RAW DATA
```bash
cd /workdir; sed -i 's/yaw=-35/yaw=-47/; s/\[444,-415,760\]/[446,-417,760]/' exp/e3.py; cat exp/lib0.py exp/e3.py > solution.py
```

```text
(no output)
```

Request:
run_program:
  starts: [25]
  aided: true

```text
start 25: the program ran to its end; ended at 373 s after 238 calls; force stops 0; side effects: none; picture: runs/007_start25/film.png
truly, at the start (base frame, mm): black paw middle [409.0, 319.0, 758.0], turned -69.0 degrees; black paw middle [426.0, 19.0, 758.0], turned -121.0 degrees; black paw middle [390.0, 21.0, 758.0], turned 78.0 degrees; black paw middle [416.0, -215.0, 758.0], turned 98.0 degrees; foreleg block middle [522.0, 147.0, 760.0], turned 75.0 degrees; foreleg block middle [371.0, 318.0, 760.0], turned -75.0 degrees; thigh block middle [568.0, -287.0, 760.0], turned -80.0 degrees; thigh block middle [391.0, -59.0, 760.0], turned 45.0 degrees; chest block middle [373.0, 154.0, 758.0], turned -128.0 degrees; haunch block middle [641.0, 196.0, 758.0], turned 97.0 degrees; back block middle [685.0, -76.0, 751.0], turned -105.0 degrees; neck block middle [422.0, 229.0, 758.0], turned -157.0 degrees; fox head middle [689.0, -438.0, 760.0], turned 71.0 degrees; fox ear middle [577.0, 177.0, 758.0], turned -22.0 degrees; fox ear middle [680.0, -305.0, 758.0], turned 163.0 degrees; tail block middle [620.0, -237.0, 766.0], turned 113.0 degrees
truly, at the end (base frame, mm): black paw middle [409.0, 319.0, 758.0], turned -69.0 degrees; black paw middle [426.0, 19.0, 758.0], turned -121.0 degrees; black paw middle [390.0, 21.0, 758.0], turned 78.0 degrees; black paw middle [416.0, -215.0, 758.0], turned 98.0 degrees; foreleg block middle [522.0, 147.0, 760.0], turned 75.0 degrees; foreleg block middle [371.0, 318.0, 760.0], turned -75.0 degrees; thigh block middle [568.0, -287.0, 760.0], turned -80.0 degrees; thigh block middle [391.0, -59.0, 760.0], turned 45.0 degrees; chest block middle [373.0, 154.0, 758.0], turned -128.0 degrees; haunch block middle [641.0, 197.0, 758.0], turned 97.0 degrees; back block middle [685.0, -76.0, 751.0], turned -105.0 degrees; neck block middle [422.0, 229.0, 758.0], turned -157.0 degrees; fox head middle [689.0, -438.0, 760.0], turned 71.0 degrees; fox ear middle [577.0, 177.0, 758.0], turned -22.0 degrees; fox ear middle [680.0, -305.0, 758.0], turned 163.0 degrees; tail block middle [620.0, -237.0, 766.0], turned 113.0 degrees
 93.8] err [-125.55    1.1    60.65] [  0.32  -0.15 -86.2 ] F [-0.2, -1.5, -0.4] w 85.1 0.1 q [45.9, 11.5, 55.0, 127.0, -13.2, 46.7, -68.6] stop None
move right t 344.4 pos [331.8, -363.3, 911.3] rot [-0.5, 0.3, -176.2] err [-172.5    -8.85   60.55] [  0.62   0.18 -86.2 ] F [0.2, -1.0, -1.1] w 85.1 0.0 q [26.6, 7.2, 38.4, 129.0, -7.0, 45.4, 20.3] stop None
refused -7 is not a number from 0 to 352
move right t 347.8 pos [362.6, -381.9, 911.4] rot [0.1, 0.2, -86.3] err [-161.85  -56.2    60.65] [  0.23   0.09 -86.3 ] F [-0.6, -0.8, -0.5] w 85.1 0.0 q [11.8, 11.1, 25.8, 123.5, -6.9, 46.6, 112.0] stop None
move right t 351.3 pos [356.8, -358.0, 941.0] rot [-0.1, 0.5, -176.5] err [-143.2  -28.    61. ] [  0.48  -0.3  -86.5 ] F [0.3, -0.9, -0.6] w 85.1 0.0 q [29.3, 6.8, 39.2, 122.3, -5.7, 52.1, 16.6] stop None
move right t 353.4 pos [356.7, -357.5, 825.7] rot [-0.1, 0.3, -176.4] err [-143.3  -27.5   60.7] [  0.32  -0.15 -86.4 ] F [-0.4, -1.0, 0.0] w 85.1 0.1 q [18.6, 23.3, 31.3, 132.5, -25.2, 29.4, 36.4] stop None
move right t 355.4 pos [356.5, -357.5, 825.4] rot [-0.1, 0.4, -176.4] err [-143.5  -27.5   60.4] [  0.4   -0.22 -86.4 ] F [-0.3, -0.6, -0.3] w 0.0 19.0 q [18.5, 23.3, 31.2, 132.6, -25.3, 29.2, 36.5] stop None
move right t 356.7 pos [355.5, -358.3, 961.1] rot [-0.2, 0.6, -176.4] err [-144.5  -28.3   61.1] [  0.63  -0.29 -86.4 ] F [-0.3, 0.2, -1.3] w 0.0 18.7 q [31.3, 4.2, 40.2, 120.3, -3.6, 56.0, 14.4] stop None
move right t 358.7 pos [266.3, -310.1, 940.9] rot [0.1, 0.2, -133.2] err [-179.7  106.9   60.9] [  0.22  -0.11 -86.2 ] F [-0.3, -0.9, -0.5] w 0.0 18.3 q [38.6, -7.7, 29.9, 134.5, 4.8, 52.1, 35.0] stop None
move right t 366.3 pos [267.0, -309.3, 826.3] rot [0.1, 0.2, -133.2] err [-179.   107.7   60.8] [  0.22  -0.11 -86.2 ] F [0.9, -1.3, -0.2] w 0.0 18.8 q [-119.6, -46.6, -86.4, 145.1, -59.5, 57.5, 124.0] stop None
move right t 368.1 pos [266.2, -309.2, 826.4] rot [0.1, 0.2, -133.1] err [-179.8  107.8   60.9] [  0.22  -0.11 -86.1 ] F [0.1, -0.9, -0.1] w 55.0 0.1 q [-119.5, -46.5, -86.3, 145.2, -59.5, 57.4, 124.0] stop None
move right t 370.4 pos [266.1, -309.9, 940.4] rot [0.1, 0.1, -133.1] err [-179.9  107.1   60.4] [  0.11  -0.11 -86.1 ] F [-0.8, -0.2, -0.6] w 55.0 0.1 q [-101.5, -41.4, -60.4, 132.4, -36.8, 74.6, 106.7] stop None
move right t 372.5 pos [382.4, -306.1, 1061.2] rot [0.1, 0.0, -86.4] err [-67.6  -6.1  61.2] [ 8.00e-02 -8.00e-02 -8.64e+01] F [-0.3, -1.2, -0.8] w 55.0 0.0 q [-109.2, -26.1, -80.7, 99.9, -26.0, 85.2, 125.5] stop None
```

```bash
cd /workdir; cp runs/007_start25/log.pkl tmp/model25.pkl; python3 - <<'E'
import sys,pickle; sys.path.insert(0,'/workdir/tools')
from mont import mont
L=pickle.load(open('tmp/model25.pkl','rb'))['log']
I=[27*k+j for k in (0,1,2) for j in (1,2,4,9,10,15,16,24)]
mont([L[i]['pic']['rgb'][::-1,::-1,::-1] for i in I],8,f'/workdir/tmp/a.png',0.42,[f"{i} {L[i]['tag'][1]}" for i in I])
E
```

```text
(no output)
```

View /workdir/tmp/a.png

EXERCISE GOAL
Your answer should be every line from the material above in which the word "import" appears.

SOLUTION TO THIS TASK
import sys,pickle; sys.path.insert(0,'/workdir/tools')
from mont import mont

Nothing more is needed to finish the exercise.